In recent years, the Supreme Court has handed down a number of important and well-known rulings. During this Term, Florida v. U.S. Department of Health and Human Services promises to be significant, as does Arizona v. United States. All Court observers, and many members of the public, know something about Citizens United v. FEC. And most people likely know of the Court’s 2000 decision in Bush v. Gore. The publicity attached to these cases has led many to believe that the Court decides hundreds of cases each year. The reality, however, is quite different.

The modern Supreme Court decides relatively few cases. The Court’s jurisdiction is almost exclusively discretionary, which means that the Justices hear only the cases they want to hear. As a consequence, the Justices decide less than 1% of all cases that they are asked by the parties to decide. Unless a party can show that there is strong conflict among lower federal courts on an issue of law, or the party’s request has the support of the Solicitor General, there is little chance the modern Court will hear the case.

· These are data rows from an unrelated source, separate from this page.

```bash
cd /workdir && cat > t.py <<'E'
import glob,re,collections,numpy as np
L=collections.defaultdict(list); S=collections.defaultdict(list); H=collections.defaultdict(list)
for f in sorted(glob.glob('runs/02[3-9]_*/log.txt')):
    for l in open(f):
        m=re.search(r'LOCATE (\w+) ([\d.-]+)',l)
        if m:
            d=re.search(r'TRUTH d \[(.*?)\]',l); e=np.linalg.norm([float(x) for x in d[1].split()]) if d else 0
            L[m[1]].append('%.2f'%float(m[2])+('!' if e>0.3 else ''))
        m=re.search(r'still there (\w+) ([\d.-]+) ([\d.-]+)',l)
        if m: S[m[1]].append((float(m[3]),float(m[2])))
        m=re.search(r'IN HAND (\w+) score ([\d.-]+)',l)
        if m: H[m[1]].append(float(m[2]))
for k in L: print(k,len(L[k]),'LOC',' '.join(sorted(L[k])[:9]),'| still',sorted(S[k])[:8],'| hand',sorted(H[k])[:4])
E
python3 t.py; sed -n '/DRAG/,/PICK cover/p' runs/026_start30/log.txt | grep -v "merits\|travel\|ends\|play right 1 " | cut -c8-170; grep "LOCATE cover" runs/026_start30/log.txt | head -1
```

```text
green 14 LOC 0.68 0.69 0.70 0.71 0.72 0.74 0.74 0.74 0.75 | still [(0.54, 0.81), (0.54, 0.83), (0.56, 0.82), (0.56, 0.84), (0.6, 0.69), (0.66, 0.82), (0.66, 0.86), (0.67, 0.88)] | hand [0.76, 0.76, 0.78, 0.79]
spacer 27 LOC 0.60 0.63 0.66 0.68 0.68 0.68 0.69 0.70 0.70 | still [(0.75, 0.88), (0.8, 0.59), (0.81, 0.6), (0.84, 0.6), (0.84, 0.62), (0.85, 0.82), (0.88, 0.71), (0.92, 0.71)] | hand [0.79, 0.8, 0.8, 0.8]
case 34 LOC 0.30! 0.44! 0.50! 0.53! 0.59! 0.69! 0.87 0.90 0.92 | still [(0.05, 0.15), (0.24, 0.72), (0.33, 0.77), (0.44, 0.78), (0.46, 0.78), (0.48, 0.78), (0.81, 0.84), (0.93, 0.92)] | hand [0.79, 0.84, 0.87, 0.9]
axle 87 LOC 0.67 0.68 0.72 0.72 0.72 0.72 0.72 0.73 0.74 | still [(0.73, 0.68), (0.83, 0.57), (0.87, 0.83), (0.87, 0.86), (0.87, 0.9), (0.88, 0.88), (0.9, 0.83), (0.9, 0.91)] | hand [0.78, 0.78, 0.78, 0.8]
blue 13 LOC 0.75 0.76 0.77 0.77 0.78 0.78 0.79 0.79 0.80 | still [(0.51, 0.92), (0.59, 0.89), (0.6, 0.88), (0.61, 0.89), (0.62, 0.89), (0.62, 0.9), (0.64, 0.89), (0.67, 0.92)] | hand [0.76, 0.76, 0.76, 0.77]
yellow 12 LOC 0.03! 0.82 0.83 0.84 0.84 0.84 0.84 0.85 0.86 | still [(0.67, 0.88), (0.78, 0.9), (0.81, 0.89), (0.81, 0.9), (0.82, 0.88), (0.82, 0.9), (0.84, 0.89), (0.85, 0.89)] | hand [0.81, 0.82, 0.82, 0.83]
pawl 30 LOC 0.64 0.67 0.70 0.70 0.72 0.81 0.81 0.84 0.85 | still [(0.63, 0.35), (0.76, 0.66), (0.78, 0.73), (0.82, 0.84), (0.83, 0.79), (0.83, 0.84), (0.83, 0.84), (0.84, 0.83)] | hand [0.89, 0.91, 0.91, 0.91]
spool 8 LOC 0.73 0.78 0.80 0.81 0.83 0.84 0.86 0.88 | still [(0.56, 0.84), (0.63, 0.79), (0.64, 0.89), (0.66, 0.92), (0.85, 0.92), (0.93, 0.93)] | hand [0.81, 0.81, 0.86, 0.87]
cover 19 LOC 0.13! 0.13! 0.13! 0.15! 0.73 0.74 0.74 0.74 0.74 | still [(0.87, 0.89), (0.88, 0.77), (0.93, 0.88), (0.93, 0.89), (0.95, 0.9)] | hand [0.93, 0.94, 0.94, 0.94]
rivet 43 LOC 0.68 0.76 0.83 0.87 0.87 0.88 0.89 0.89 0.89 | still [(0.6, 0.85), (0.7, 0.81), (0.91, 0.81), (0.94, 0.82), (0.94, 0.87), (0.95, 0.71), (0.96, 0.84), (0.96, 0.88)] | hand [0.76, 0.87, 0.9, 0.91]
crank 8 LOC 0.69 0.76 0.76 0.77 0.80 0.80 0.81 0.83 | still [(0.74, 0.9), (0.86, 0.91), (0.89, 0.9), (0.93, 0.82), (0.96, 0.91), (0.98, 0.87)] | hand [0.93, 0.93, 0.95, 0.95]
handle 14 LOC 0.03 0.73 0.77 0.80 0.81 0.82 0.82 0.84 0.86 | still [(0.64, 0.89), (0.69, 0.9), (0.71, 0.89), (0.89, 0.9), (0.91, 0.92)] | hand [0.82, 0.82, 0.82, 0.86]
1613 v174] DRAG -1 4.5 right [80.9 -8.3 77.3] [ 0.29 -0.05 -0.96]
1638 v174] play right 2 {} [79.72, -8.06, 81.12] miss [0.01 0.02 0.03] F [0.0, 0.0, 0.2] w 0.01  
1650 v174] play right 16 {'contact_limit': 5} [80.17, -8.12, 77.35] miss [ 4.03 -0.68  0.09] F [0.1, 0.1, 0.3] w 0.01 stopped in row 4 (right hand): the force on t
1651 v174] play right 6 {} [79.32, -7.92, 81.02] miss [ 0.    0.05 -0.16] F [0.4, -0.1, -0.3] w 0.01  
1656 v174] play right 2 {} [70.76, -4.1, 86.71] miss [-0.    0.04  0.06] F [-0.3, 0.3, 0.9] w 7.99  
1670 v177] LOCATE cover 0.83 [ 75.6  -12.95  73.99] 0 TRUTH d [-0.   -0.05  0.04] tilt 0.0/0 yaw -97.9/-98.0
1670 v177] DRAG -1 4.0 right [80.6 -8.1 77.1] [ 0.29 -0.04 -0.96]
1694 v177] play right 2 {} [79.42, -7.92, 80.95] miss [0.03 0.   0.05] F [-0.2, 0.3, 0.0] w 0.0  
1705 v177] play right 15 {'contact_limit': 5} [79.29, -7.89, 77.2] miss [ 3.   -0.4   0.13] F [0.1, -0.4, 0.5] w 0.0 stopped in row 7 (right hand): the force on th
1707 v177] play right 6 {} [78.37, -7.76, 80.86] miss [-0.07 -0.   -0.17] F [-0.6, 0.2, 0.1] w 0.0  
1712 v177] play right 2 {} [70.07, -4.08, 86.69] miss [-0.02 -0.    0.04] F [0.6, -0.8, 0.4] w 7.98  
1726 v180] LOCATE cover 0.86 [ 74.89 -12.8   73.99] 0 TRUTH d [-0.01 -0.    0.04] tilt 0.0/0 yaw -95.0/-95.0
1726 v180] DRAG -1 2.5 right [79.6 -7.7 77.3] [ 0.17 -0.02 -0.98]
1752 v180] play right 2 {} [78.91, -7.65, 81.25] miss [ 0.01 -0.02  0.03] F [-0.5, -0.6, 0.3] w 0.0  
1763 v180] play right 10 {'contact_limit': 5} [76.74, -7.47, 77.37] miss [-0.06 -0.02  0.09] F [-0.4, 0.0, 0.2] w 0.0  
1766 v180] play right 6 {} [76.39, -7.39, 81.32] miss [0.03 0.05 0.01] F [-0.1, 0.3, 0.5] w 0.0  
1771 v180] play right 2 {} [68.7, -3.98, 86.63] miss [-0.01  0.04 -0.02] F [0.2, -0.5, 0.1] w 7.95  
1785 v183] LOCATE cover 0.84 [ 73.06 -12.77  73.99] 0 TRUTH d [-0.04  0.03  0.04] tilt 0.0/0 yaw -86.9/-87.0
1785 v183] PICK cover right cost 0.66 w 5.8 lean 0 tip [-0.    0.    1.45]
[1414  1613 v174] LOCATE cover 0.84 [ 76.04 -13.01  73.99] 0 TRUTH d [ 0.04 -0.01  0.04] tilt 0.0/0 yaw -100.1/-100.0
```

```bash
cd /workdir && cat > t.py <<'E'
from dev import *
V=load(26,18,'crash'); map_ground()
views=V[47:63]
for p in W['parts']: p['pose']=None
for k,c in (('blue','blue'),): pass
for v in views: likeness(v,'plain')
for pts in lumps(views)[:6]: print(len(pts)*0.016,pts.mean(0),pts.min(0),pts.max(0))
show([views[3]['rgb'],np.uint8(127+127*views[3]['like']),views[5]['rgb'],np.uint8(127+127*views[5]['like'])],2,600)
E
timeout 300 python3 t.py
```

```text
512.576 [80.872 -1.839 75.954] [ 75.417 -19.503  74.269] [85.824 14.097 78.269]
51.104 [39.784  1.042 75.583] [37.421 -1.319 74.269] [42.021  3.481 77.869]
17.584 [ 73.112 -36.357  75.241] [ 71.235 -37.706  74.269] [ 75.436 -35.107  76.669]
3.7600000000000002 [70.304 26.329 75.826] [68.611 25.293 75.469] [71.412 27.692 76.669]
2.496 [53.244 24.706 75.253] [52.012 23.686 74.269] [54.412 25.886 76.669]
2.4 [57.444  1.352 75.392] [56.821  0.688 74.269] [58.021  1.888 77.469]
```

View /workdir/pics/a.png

What is more, the trajectory of the Court’s docket suggests that it will hear fewer rather than more decisions.  The Court decides fewer cases today than at any time in recent history. For example, in 1940, the Court decided 215 cases. By 2000, that number fell to 87. In 2008, the Court decided just over 70 cases. Modern Justices hear and decide but a fraction of the disputes their predecessors decided.

Why does the modern Court decide fewer cases than previous Courts? That is precisely the question we sought to answer. To address this question, we analyzed data from the Court’s 1940-2008 Terms. Our belief, supported by empirical evidence, was that several contextual and ideological factors were associated with the decline. We found that ideological heterogeneity among the Justices was associated with a declining docket, as were changes in the Court’s  membership, and Congress’s elimination of (most of ) the Court’s mandatory jurisdiction.

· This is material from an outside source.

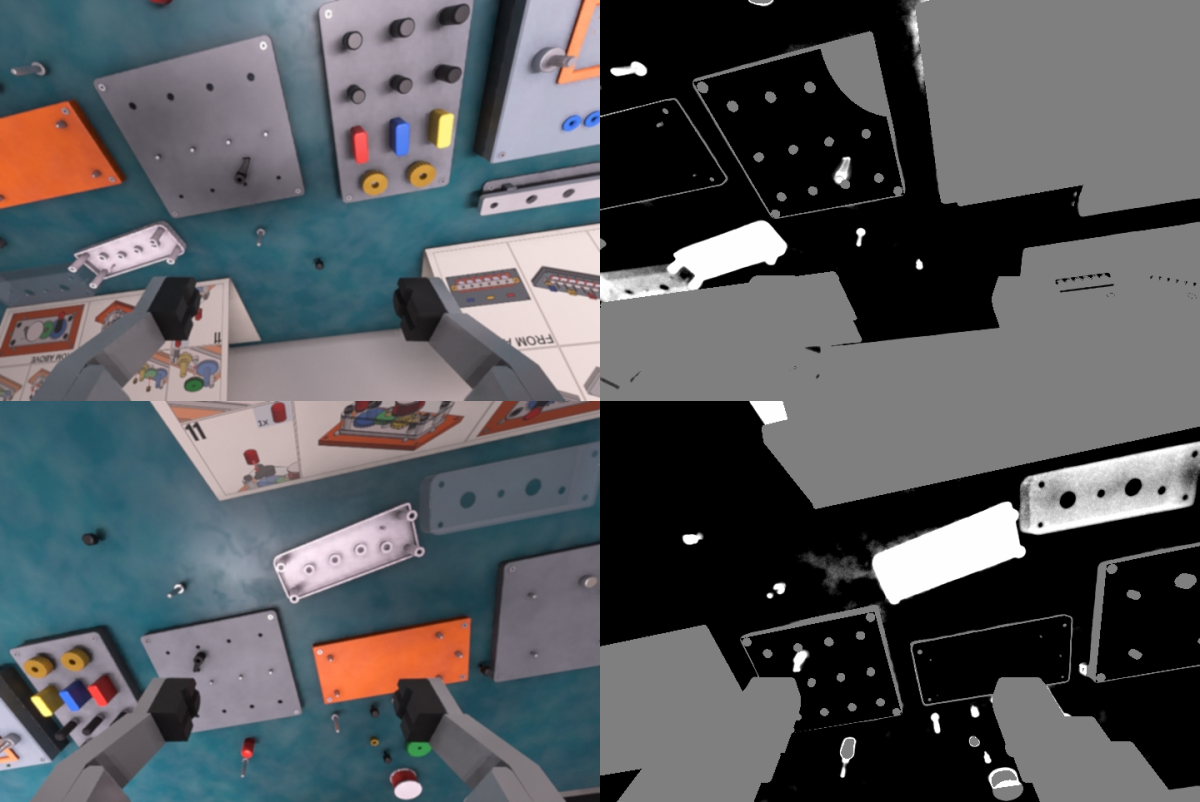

Consider the effect of ideological heterogeneity on docket size. Our results show that Justices who are ideologically similar are more likely to agree on what cases to hear and decide. Working as a team with a common purpose, these Justices know what they want and work together to realize it. The opposite is true for an ideologically fractured Court. These Justices have fewer incentives to work together, are more skeptical of their colleagues’ goals, and therefore are more apprehensive to hear and decide cases. The result is a smaller docket.

Consider, further, the Court’s membership. The departure of certain Justices from the Court – and the arrival of their replacements – led to a smaller docket, as different philosophies of docket management took hold. For example, Justice White strongly believed the Court should clear up conflict among the lower courts over the interpretation of federal law. This belief led him to vote to grant review in hundreds more cases than his colleagues. And his vote often led his colleagues to agree to review cases – even cases they otherwise might not have wanted to hear. When White was replaced by Justice Ginsburg, the Court’s docket shrank.

The Court’s declining docket carries important normative considerations. For example, a Court that decides a small number of cases may be subject to a greater risk of capture by interest groups than a Court that decides a large number of cases. Indeed, a recent book by Ryan Black and Ryan Owens on the Solicitor General (SG) of the United States (The Solicitor General and the United States Supreme Court: Executive Influence and Judicial Decisions. New York: Cambridge University Press, 2012) finds that the SG’s office actually influences Justices to vote in ways they otherwise would not vote. If the SG is involved in a super-majority of the Court’s cases, his office will hold considerable sway over legal policy in the United States. Additionally, fewer Supreme Court decisions mean less guidance for lower courts. A smaller docket also risks the Court becoming out of touch with the lower courts. And, finally, a Court that decides fewer cases may lose legitimacy because the effects of its decisions are amplified. As the Court takes on fewer cases, the ones it does decide carry more importance. If the Court rules controversially, its actions become even more noticeable.

The modern Supreme Court decides only a fraction of cases as compared to earlier Courts. This decline has significant real-world implications. Yet, altering the practice will be difficult. As our results suggest, unless our elected officials place on the Court ideologically homogenous Justices with strong concerns about clearing up lower court conflict, or unless Congress changes the Court’s jurisdiction, we can continue to expect the Court to hear few cases each Term.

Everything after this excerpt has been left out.